Enquanto o governo paulista aposta em obras de transposição entre rios e represas para evitar o colapso no abastecimento de água da Grande São Paulo, professores da Escola Politécnica da Universidade de São Paulo (Poli-USP) afirmam que as soluções para a crônica escassez hídrica na região são mais simples e estão mais próximas do que os novos mananciais explorados pela Companhia de Saneamento Básico do Estado de São Paulo (Sabesp).
As propostas vão da implementação ou ampliação de soluções já conhecidas, como água de reúso para consumo humano, abertura de poços artesianos pelo setor privado e estímulo ao uso racional da água, até a criação de um engenhoso sistema reversível de água na Usina Henry Borden, em Cubatão, para equacionar um antigo impasse em torno do uso da Represa Billings para abastecimento e geração de energia.
Das quatro ideias, apenas a que envolve a Henry Borden nunca foi considerada publicamente pelo governo. Um programa para incentivar a redução do consumo e a migração de consumidores para água subterrânea já foram adotados após o início da crise, mas ainda de forma limitada e provisória em relação ao que propõem os engenheiros. Já a construção de estações de água de reúso chegou a ser anunciada para este ano pela Sabesp, mas foi adiada.
“As duas grandes obras da Sabesp, o Sistema São Lourenço e a transposição do Paraíba do Sul, vão custar R$ 4 bilhões para trazer mais 10 mil litros por segundo. Com metade do valor dá para produzir o mesmo volume de água de reúso na ETE (Estação de Tratamento de Esgoto) Barueri e levar para o Sistema Cantareira por uma adutora de 27 km, misturando com a água bruta da represa ”, afirma o diretor do Centro Internacional de Referência em Reúso de Água (Cirra), Ivanildo Hespanhol.
Segundo ele, só nas cinco estações de esgoto da Sabesp na Grande São Paulo seria possível produzir ao menos 16 mil l/s de água de reúso, mais do que o Cantareira hoje (13,2 mil l/s). Hespanhol afirma que já é possível alcançar uma qualidade suficiente para jogar a água direto na rede (reúso potável direto), mas a prática ainda não é regulamentada no Brasil. “Temos uma completa ausência de normas, e os padrões de potabilidade inviabilizam o reúso”, afirma ele.
Subterrâneo. Já o vice-diretor do Centro de Pesquisas de Águas Subterrâneas, Ricardo Hirata, destaca que outros 10 mil l/s de água que estão estocados debaixo da terra poderiam ser aproveitados na rede pública. Para isso, propõe um programa de incentivo do governo para que o setor privado invista na abertura planejada de mais 12 mil poços artesianos legalizados. Hoje, 60% dos poços na região são clandestinos.

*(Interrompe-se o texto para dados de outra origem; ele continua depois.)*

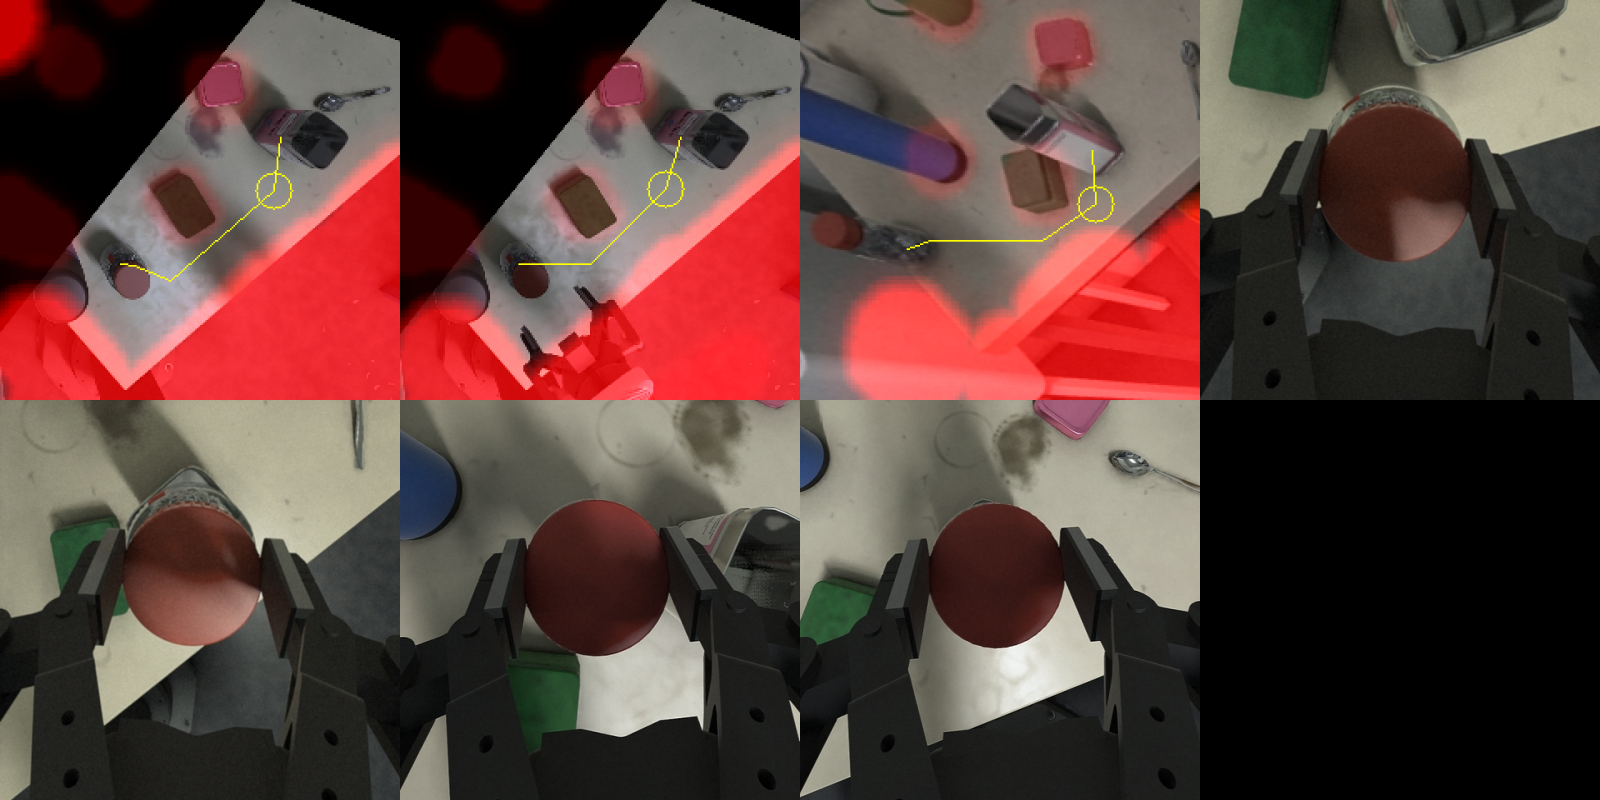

“A água subterrânea já é o quarto principal manancial da região metropolitana e estudos mostram que ainda há mais 10 mil litros por segundo possíveis de serem explorados. É um recurso essencial e subaproveitado. Seria interessante para o bem público rever a ideia de que os poços são concorrentes da Sabesp e passar a incentivá-los de forma legal”, afirma.
Billings. Já para o professor Sadalla Domingos, a saída passa pela resolução de um antigo impasse envolvendo o uso da Billings para abastecimento e geração de energia. Ele propõe tornar a hidrelétrica Henry Border, no pé da Serra do Mar, em Cubatão, em uma usina reversível, onde a água usada para produzir energia durante o dia seria bombeada de volta para a represa à noite, poupando até 7,5 mil l/s. “Isso permitiria o uso pleno da capacidade da Henry Border e também o abastecimento de água, uma solução que abarca os usos diversos.”
O professor Orestes Gonçalves, por sua vez, defende um controle maior da demanda por meio da criação de um programa de uso racional da água, já feito em repartições públicas, para todos os condomínios particulares, incentivando, com isenções fiscais, a troca de equipamentos como chuveiros, vasos sanitários e torneiras por modelos mais econômicos. Na USP, o consumo caiu 52% desde 1998. Em Nova York, um programa semelhante resultou na economia de 4 mil l/s. “É preciso aproveitar o momento para transformar isso em uma política pública”, afirma.